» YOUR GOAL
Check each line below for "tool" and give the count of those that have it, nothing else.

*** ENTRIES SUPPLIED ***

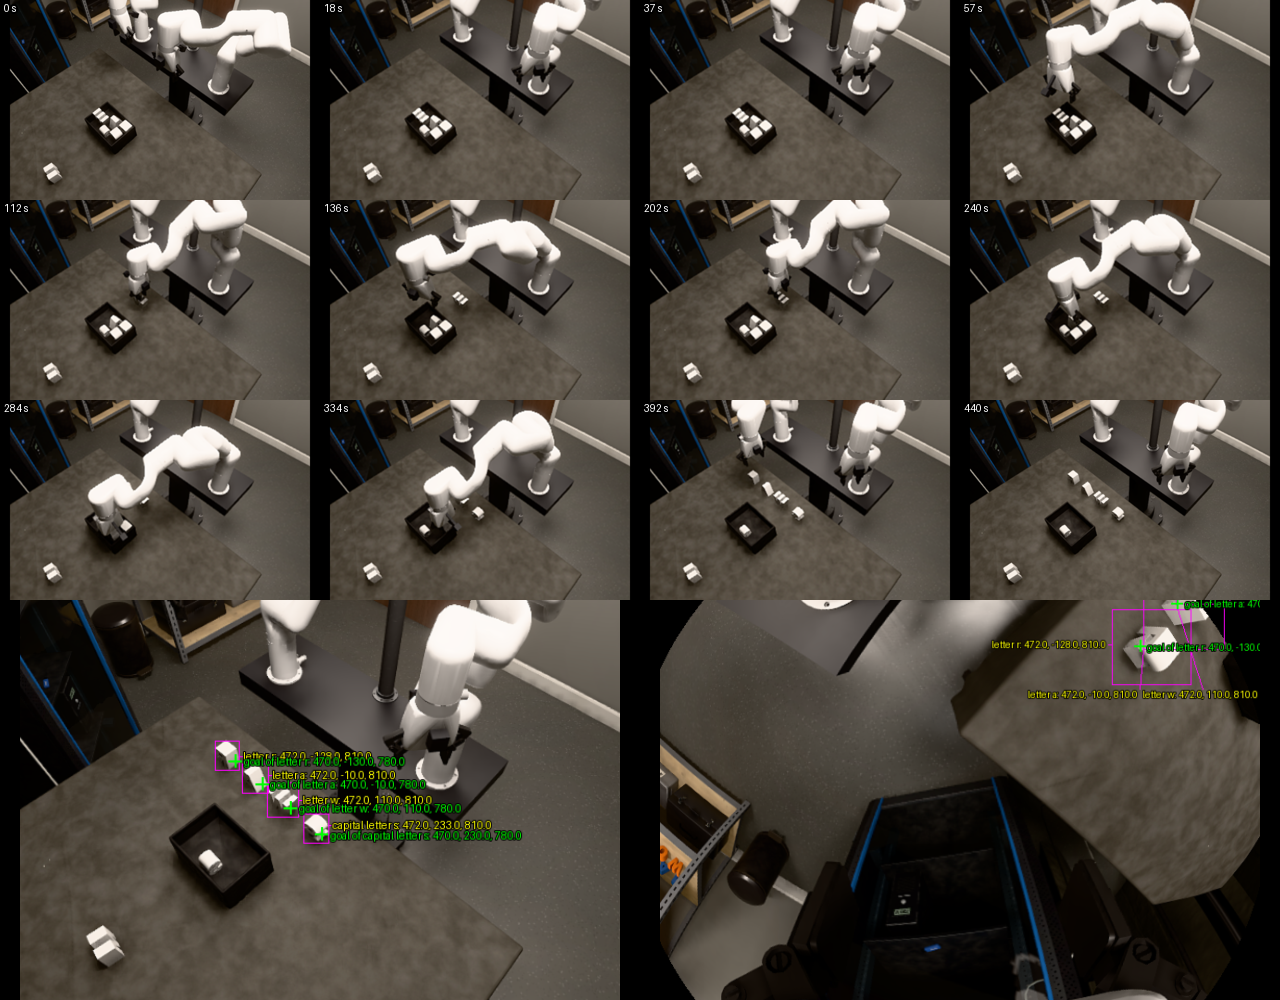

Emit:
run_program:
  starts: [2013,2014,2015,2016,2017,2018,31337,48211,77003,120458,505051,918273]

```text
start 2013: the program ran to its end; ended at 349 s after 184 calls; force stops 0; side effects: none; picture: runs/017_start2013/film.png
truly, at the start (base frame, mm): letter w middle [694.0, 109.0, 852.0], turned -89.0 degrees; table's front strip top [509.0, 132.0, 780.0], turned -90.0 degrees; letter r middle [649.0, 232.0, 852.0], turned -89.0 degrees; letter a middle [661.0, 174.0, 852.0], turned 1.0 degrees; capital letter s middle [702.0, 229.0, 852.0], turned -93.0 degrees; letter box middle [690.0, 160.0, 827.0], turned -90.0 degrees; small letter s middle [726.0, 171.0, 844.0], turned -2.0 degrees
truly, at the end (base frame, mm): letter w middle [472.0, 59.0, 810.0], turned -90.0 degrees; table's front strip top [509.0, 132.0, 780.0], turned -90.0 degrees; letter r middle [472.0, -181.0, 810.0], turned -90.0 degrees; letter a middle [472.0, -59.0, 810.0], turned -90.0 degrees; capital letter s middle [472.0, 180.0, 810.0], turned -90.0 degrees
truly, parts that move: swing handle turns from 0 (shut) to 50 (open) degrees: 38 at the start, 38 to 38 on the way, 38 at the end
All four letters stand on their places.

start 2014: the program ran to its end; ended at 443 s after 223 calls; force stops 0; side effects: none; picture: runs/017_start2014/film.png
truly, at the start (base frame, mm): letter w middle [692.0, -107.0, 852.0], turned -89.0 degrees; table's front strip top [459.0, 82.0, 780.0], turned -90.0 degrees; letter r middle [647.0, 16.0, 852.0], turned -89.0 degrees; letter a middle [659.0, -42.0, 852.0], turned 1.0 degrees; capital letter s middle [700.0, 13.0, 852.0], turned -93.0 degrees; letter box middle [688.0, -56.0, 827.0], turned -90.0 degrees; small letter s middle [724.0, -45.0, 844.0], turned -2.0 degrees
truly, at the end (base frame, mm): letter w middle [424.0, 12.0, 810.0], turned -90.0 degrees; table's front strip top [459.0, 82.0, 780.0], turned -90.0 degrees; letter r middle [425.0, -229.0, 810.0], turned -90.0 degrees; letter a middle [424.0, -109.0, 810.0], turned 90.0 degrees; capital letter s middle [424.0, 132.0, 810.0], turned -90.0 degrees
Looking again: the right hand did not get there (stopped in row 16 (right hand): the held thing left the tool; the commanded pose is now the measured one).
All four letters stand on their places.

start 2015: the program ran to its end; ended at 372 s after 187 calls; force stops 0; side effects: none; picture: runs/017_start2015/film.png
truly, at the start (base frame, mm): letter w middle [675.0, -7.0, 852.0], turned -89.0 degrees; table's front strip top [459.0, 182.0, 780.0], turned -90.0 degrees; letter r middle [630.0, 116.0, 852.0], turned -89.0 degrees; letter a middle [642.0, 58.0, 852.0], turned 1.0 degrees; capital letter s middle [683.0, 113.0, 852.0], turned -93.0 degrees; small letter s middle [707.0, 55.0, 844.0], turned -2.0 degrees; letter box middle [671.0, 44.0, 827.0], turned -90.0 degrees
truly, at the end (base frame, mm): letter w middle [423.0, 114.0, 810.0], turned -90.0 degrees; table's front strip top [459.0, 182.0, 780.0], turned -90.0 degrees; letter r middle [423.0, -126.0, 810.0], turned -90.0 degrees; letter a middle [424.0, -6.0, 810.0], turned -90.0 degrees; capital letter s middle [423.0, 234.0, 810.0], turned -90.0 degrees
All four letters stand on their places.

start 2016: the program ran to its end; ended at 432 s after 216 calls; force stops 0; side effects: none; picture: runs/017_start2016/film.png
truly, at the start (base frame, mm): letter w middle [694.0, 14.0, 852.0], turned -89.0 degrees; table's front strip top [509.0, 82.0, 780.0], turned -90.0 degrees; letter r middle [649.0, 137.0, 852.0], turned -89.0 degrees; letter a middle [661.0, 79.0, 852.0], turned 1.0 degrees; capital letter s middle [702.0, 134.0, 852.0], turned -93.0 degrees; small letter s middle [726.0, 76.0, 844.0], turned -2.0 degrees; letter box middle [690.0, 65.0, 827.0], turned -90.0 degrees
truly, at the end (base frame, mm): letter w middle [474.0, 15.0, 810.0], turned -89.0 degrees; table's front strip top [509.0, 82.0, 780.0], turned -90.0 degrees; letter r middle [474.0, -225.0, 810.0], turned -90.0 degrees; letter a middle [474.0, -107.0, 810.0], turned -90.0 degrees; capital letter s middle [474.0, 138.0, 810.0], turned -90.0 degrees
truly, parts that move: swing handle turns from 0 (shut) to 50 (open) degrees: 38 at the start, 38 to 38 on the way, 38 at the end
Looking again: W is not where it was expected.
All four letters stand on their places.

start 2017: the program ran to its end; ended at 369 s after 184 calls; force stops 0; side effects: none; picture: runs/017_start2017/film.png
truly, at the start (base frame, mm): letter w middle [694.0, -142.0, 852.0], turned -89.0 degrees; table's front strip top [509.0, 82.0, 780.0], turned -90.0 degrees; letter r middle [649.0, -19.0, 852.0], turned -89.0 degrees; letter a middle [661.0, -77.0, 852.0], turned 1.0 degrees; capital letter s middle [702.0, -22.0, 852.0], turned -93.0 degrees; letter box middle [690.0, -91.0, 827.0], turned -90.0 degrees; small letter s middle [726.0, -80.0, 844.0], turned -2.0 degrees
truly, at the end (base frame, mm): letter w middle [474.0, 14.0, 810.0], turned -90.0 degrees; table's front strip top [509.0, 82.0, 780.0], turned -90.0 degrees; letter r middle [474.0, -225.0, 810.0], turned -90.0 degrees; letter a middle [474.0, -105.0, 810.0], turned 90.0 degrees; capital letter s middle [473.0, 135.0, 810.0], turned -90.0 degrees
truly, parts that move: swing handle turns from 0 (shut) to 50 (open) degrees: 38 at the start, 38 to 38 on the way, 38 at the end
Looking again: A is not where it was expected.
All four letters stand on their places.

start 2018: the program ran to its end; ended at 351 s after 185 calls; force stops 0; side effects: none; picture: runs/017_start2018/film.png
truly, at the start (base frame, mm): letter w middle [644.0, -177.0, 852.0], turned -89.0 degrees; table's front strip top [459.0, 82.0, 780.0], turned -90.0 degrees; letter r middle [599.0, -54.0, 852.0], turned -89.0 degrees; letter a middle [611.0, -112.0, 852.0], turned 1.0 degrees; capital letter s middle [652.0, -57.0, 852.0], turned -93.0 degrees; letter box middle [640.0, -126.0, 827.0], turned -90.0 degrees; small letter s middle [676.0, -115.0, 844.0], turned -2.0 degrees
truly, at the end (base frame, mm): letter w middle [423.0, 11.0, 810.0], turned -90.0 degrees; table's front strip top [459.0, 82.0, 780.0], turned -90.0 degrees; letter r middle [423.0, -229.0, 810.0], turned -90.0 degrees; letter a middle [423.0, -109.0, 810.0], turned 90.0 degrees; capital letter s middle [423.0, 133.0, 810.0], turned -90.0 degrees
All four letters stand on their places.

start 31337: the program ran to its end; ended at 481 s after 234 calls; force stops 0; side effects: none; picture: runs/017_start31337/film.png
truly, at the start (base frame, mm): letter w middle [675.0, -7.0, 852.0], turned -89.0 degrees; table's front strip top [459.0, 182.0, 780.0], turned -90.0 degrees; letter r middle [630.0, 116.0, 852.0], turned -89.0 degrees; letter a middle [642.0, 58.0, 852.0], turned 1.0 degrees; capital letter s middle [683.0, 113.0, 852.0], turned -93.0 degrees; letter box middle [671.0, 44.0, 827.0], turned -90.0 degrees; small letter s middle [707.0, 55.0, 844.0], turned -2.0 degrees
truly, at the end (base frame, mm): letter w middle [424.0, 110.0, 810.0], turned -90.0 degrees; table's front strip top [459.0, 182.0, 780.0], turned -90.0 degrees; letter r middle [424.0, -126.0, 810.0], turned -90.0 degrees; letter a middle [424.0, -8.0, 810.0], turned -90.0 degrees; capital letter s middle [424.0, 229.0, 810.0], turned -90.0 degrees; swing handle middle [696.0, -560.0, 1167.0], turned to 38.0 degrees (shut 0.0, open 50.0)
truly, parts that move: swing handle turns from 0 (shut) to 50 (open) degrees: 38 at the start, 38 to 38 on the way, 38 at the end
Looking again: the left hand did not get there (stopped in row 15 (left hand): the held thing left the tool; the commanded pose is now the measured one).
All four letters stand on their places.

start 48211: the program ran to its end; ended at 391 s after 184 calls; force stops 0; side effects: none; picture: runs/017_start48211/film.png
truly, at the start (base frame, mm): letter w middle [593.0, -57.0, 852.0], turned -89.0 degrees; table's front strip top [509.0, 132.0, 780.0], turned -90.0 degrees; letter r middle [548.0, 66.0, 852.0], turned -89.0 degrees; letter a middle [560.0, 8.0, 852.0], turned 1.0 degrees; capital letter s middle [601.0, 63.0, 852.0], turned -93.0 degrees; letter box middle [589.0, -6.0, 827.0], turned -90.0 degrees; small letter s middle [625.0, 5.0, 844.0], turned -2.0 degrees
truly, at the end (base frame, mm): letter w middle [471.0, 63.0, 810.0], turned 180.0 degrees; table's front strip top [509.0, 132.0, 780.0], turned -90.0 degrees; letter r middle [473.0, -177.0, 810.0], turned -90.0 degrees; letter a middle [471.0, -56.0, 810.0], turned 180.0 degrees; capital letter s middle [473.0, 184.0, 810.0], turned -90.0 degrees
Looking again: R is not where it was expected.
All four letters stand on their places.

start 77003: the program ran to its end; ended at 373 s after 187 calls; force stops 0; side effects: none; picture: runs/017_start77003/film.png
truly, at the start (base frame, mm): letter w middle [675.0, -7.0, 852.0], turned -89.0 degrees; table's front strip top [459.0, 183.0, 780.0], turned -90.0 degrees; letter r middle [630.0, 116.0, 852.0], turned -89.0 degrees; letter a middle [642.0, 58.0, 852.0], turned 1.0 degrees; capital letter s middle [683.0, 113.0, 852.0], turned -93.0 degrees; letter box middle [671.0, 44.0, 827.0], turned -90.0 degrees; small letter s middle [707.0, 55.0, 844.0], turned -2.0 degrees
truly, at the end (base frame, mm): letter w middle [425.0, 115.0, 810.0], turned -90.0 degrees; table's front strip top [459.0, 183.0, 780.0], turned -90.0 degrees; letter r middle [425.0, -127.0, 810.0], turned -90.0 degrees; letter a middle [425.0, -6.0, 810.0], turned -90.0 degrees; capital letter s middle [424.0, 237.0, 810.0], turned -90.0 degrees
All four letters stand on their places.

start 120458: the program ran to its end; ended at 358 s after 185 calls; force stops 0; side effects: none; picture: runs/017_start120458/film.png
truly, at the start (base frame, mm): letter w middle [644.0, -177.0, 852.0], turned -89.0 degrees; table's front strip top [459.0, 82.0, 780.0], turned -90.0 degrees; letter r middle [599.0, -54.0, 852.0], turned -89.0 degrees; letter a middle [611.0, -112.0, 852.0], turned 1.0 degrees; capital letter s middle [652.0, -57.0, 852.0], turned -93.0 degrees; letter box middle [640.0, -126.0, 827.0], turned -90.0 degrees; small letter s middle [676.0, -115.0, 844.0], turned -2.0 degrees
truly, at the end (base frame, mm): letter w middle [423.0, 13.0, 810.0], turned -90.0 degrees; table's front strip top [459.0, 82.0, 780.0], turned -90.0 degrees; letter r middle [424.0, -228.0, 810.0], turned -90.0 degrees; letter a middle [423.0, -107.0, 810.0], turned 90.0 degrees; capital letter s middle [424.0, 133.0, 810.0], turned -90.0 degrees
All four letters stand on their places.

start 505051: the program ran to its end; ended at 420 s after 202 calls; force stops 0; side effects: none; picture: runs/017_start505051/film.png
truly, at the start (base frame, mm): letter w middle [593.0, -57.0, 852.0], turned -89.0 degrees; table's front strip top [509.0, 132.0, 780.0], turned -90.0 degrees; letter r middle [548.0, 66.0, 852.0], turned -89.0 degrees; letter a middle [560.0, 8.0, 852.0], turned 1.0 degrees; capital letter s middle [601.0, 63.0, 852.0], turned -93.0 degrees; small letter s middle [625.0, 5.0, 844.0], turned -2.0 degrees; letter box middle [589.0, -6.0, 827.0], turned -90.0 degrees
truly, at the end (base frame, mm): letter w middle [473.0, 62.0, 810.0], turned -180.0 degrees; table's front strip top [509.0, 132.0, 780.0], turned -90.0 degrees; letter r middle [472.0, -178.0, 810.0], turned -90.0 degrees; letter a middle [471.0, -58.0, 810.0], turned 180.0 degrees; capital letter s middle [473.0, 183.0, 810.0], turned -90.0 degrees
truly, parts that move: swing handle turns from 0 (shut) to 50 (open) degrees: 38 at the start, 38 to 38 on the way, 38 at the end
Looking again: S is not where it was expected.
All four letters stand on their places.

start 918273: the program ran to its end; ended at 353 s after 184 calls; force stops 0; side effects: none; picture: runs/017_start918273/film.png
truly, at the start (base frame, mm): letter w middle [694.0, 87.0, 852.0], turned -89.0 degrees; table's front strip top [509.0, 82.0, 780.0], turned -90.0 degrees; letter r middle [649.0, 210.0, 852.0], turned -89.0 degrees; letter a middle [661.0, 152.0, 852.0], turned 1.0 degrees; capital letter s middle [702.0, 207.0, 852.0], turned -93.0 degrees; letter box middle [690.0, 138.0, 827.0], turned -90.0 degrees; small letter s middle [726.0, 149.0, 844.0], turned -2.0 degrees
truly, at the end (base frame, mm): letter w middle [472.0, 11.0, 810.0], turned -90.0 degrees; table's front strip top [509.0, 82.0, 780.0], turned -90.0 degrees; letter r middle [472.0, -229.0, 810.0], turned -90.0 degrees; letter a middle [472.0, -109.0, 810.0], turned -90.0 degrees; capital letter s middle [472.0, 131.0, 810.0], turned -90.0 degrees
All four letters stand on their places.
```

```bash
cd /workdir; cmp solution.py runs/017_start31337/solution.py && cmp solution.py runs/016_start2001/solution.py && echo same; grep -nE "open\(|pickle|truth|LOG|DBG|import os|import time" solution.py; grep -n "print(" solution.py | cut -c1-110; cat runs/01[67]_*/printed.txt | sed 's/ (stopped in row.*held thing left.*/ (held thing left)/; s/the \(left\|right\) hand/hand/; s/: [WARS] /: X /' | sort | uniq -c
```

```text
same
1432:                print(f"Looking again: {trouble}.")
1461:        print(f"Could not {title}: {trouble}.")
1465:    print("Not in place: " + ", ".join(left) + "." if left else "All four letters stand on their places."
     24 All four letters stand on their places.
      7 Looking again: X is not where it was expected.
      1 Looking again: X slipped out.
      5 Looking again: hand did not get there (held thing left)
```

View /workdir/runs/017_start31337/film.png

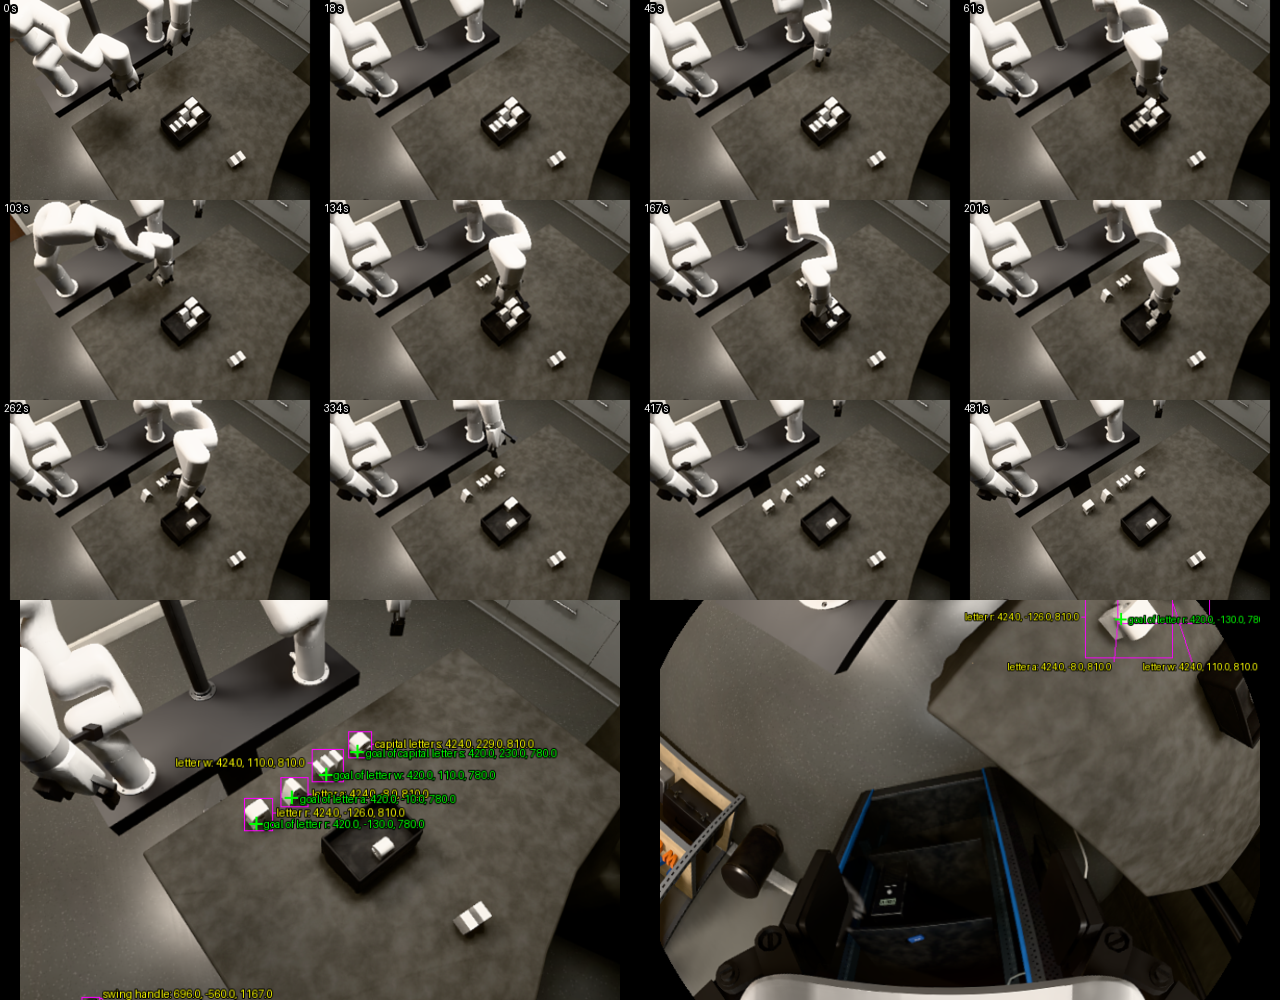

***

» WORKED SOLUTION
2